The following example is adapted from the reshape2 paper in the Journal of Statistical Software.
library(reshape2)
## Attaching package: 'reshape2'
## The following object(s) are masked from 'package:reshape':
##
## colsplit, melt, recast
# this data is not in a good plotting or linear modelling format
head(french_fries)
## time treatment subject rep potato buttery grassy rancid painty
## 61 1 1 3 1 2.9 0.0 0.0 0.0 5.5
## 25 1 1 3 2 14.0 0.0 0.0 1.1 0.0
## 62 1 1 10 1 11.0 6.4 0.0 0.0 0.0
## 26 1 1 10 2 9.9 5.9 2.9 2.2 0.0
## 63 1 1 15 1 1.2 0.1 0.0 1.1 5.1
## 27 1 1 15 2 8.8 3.0 3.6 1.5 2.3
# columns 1 to 4 will stay the same bu tbe repeated 5 times 5 being the
# number of value columns that will be squished or melted into a single
# column
melted_fries <- melt(french_fries, id = 1:4, na.rm = TRUE, value.name = "desirability")
head(melted_fries)
## time treatment subject rep variable value
## 1 1 1 3 1 potato 2.9
## 2 1 1 3 2 potato 14.0
## 3 1 1 10 1 potato 11.0
## 4 1 1 10 2 potato 9.9
## 5 1 1 15 1 potato 1.2
## 6 1 1 15 2 potato 8.8
# a fussy fussy plot but you get the point
qplot(variable, desirability, data = melted_fries, facets = time ~
treatment, geom = "boxplot")
## Error: object 'desirability' not found
We have ended this tutorial starting to talk about model formulae whilst we earlier mentioned linear models and the lm function in the context of object orientation.
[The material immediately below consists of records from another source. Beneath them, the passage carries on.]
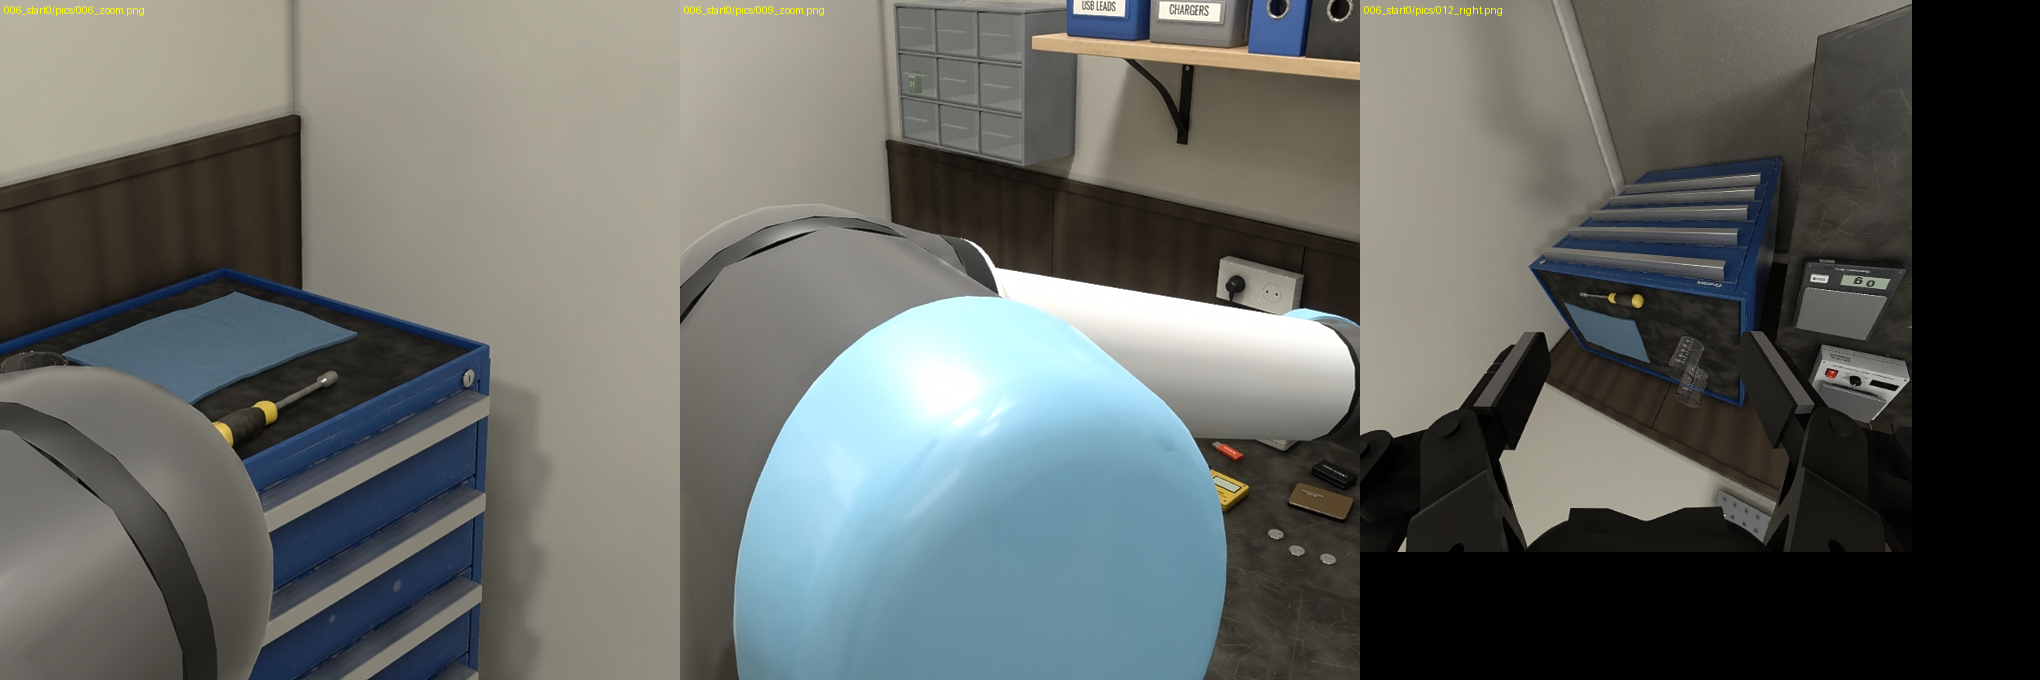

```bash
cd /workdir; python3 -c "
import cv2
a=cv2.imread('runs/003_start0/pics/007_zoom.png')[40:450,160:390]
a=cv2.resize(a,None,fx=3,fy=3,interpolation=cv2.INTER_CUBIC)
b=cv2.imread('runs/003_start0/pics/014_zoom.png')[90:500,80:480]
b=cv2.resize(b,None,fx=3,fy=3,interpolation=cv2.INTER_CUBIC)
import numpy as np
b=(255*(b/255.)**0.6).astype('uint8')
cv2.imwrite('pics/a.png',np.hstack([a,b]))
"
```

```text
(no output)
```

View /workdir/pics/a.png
In the next tutorial we will return to the lm command both because it is both a really powerful function in itself but also because most of the other statistical methods for R closely follow the same syntax and downstream. So if you know lm then you know glm (generalised linear models), you know 'nls' (nonlinear least squares), or even nlme (non linear mixed effects). Or at least you know how to do it if not what it is.